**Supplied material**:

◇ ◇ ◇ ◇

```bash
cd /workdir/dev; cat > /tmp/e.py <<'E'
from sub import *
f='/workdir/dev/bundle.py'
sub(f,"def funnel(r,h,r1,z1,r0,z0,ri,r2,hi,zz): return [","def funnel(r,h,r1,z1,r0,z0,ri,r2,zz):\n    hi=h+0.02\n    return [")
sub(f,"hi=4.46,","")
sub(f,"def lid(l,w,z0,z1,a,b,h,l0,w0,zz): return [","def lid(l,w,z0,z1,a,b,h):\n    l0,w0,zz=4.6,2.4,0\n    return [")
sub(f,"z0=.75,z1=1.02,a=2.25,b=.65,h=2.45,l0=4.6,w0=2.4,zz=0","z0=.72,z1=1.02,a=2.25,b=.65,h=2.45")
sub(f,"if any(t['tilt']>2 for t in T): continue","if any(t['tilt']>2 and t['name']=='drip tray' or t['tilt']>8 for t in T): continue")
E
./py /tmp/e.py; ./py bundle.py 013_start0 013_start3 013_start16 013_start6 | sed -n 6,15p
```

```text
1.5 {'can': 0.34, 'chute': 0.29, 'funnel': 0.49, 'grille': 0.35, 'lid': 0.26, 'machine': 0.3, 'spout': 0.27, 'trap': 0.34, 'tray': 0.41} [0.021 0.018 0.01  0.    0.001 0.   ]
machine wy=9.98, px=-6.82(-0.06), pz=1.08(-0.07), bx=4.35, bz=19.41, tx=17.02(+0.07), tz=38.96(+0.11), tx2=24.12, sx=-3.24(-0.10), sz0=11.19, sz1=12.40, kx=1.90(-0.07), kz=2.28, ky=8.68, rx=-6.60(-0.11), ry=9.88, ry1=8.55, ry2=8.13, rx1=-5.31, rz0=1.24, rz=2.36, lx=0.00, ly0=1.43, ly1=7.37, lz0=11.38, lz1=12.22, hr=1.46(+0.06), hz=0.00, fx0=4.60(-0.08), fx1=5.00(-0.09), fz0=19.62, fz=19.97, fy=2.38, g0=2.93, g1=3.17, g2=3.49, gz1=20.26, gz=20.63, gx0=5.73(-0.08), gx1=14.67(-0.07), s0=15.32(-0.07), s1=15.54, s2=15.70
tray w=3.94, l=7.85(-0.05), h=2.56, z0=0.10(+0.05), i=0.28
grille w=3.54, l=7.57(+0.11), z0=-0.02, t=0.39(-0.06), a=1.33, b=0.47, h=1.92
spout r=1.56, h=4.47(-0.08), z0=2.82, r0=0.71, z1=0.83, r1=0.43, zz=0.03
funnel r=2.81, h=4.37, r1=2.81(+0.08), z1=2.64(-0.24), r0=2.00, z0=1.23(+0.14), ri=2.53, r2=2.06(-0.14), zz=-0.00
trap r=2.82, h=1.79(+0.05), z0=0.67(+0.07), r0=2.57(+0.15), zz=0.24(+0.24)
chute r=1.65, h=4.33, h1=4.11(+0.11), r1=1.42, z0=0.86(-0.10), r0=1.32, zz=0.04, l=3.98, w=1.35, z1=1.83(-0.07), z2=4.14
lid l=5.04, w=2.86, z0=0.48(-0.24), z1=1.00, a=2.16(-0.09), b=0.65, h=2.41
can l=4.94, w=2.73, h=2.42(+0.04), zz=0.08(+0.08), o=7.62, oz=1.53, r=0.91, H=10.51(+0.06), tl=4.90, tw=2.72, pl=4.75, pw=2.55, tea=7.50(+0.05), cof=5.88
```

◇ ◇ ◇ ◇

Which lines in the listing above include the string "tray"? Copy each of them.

sub(f,"if any(t['tilt']>2 for t in T): continue","if any(t['tilt']>2 and t['name']=='drip tray' or t['tilt']>8 for t in T): continue")
1.5 {'can': 0.34, 'chute': 0.29, 'funnel': 0.49, 'grille': 0.35, 'lid': 0.26, 'machine': 0.3, 'spout': 0.27, 'trap': 0.34, 'tray': 0.41} [0.021 0.018 0.01  0.    0.001 0.   ]
tray w=3.94, l=7.85(-0.05), h=2.56, z0=0.10(+0.05), i=0.28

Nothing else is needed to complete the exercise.